UNE RÉSILIENCE STUPÉFIANTE
La libération des contraintes sanitaires a surement joué un rôle dans cette déferlante d’optimisme au moins autant que la brillantissime campagne marketing en France et à l’international qui a orchestré l’événement des Primeurs. Les Echos Spécial Vins titrait sur la «nouvelle esthétique des vins de Bordeaux » avec la bénédiction des châteaux qui s’affichent sur une dizaine de pages publicitaires. Les grands hebdomadaires et quotidiens ont suivi, ne voulant pas passer à côté de cette manne tombée du ciel. La résilience de Bordeaux est stupéfiante, on brûle les anciennes idoles : la retraite de Parker a fait souffler un grand vent de liberté déclare l’œnologue Stéphane Derenoncourt tandis que le marchand Bernard Le Marois (Wineandco) pousse à la dépense : c’est un millésime de sortie de crise, personnellement j’en achète en pagaille.
L’ACHAT DÉCOMPLEXÉ
Rien n’est plus facile que d’acheter un grand vin de Bordeaux. Ici pas besoin de venir de la part d’un tel ou un tel, de jurer vos grands dieux que vous n’allez pas le placer illico sur le Bon Coin. Vous avez le choix : soit l’achat en primeur du dernier millésime (livraison dans 12 à 18 mois) soit l’achat classique pour les millésimes plus anciens.
Vous disposez d’un peu de cash ? Eh bien, sachez que le grand vin 2020 du Château Angelus, Premier Grand Cru Classé A de Saint Emilion noté 98-99 par la critique vous attend dans les sublimes caves de la famille de Boüard de Laforest, présente depuis huit générations. Angélus, j’adore ce nom qui évoque bien sûr la célèbre peinture de J-F Millet (musée d’Orsay) le fier labeur et la beauté simple de la vie.
Revenons à notre achat, vous pourriez passer commande sur le site agréé Millesima de 3 bouteilles, il vous en coutera 916€ ht. Vous ne manquerez pas de suivre les évolutions de votre investissement en mettant une alerte sur le site d’Idealwine. Peut-être aurez-vous la chance de mettre en pratique la promesse des clubs d’investissement : on achète trois bouteilles, on en revend deux pour déguster gracieusement la troisième. Il n’est pas incompatible d’être féru de vin et investisseur avisé.
Le critique Jacques Dupont qui connait mieux que personne les ventes en primeurs précise dans édito du Point Bordeaux 2020 : Le traditionnel amateur de vin a laissé souvent la place à des organismes spécialisés, des fonds de pension parfois, qui évidemment ne se serviront jamais d’un tire-bouchon.

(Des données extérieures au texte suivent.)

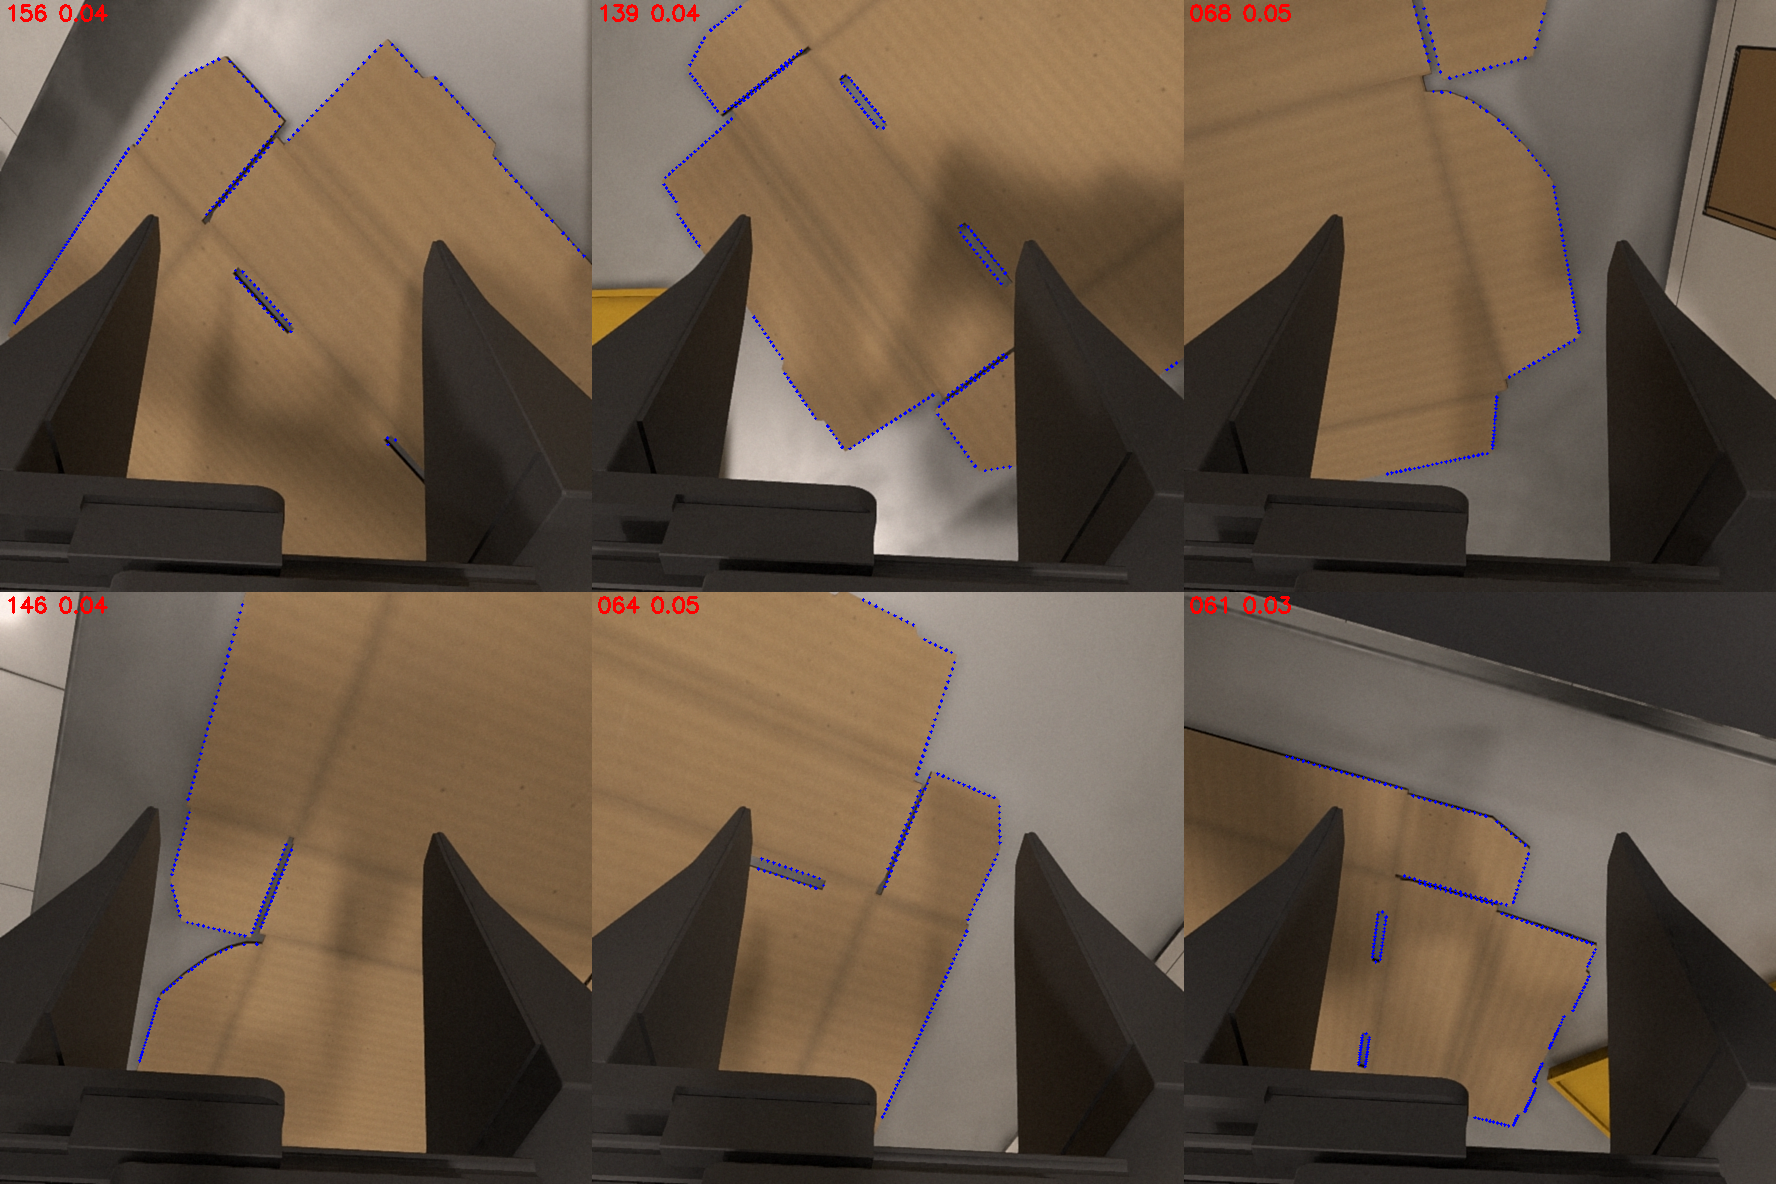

L’optimisme de la place de Bordeaux provient bien évidemment de la trilogie exceptionnelle 2018-2019-2020 mais aussi de l’essor considérable de la financiarisation et du «vin-papier.»
Est-ce l’argent facile, les taux bas, l’afflux de liquidités qui font monter les actions, l’immobilier, le bitcoin et tous les actifs tangibles ?
L’investissement. Le tiers des ventes des grands vins ?
Ce sont les Anglo-saxons et leurs fonds de pension qui dominent ce business avec le LIV-ex Fine Wine fournisseur des cotes, évaluations des experts, données et historique des transactions des plus grands vins de la planète.
L’indice Liv-ex Fine Wine 100, composé des 100 vins les plus cotés – la moitié pour Bordeaux- n’a rien fait ces 10 dernières années, préparez-vous au rattrapage !
Les « petits » très touchés par la mévente peuvent espérer grappiller quelques pourcents. Les Crus bourgeois revalorisent leurs millésimes antérieurs en particulier l’excellent 2016 qui est sorti, malheureusement pour lui en pleine turbulence.
Justement voici un Grand Cru Classé qui s’affiche sur La Grande Cave en exhibant ses 16 évaluations comme un général de l’Armée rouge plastronnait ses décorations. Ça fait de l’effet au premier regard, puis on se demande s’il n’y en pas un peu trop.
Château Batailley, 2016, 5ème GCC de Pauillac cherche à se vendre à plus de 70 € la bouteille, alors on ne lésine pas sur l’affichage de ses qualités. Mais suis-je vraiment la cible ? Essayons de comprendre comment la « machine spéculative » bordelaise fonctionne. Si j’achète une caisse de vin dans un but d’investissement, ce n’est pas le prix unitaire de la bouteille qui compte, mais la progression de sa valeur à 3, 5 ou 10 ans.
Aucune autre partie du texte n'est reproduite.